Quand la santé mentale et physique de l’employé lui permet de bien s’intégrer dans une équipe de travail encadrée adéquatement par un gestionnaire attentif, l’impact sur la productivité et la valeur de l’organisation dont il fait partie est immédiat.
C'est le constat de trois experts, aux approches et aux formations pourtant distinctes, qui ont partagé leurs savoirs et leurs observations lors de la conférence La santé et le bien-être des employés au travail : comprendre pour mieux agir. Celle-ci a eu lieu dans le cadre du récent Congrès collectif, organisé par les Éditions du Journal de l'assurance, tenu à Montréal le 26 février 2026.
Les poupées russes
Selon Marie-Claude Pelletier, présidente et fondatrice du centre d’expertise Global-Watch, la santé mentale et le bien-être au travail sont déterminés par une série d’éléments qui sont emboîtés ensemble, un peu comme une poupée russe.

Au plan individuel, chacun apporte ses croyances et ses préoccupations dans son milieu de travail. Mme Pelletier cite notamment les gens de 45 à 55 ans, qui sont pris en sandwich entre les besoins de leurs adolescents et le soutien à apporter à leurs parents vieillissants.
Cet individu fait partie d’une équipe de travail avec un gestionnaire à sa tête.

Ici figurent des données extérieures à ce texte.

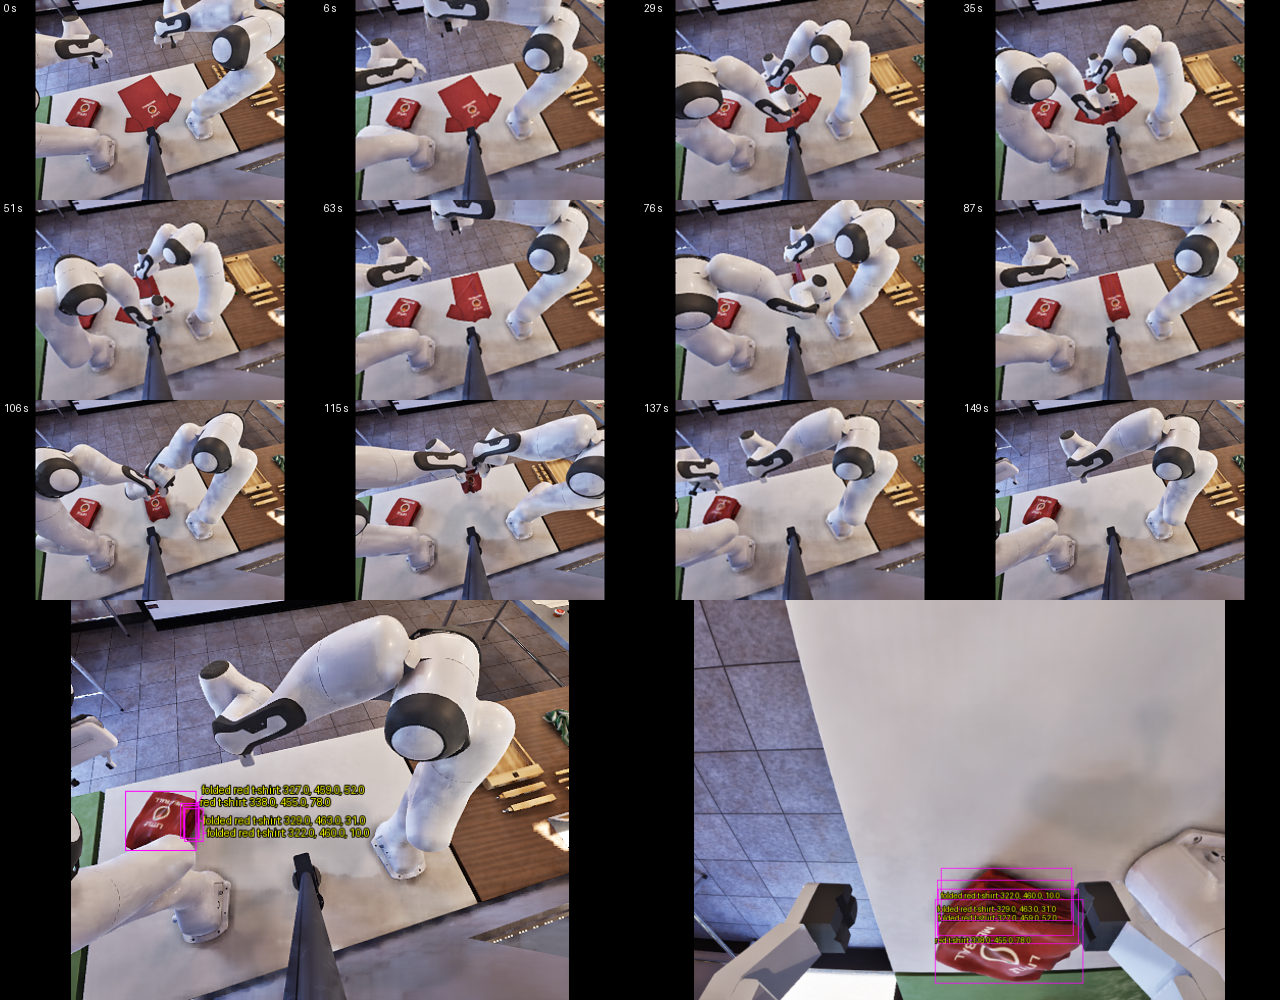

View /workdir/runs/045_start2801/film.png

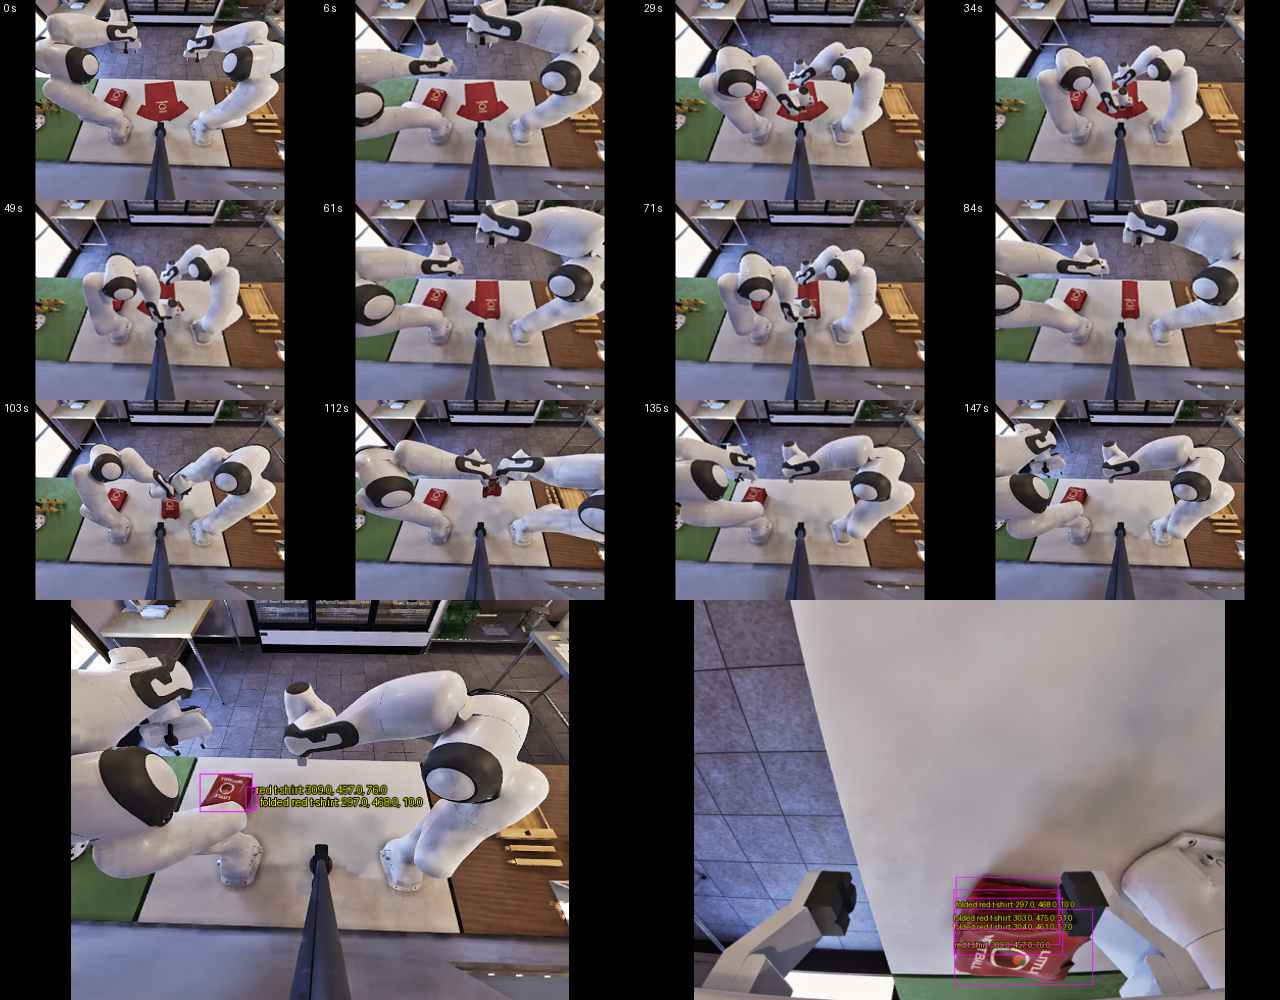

Ce gestionnaire fait partie d’une organisation qui adopte des politiques et des procédures qui ont un impact sur la santé des individus qui la composent. Enfin, cette organisation fait partie d’une société où sont vécues les pressions qui affectent la santé, qu’elles soient économiques, politiques ou environnementales.
« Cela fait en sorte qu’on a de nouveaux éléments sur lesquels il faut travailler dans nos stratégies de prévention et de santé mentale au travail. Ça veut dire que maintenant, la prévention, ça passe par une approche qui est vraiment globale », indique Marie-Claude Pelletier. Même si l’employeur met des efforts à l’échelon des individus, il doit revoir ses pratiques de gestion et les politiques d’entreprise dans le contexte sociétal plus large, poursuit-elle.
Dans un monde « multicrises », l’instabilité est présente au plan géopolitique, économique, climatique, technologique, souligne-t-elle. Le vieillissement démographique est un autre élément à considérer parmi les éléments qui affectent la santé de l’organisation.
« Ce contexte d’instabilité amène beaucoup de changements au niveau de la gouvernance, des changements de priorités », indique Mme Pelletier. La gestion semble faite avec une vision à plus court terme, ce qui peut être anxiogène. En même temps, l’entreprise doit rester agile pour passer au travers de ces crises. « Tout ça amène beaucoup d’incivilités, beaucoup d’anxiété, une détérioration du climat de travail, plus de problèmes de harcèlement, plus de problèmes de violence », ajoute-t-elle.
L’entreprise doit ainsi développer de nouveaux indicateurs de l’état de santé de ses troupes. « Dans l’entreprise, on a non seulement besoin d’avoir des gens qui sont présents au travail et non en invalidité, qui sont engagés et résilients et qui seront capables d’innover » dans les défis auxquels l’entreprise est présentement confrontée, explique Mme Pelletier.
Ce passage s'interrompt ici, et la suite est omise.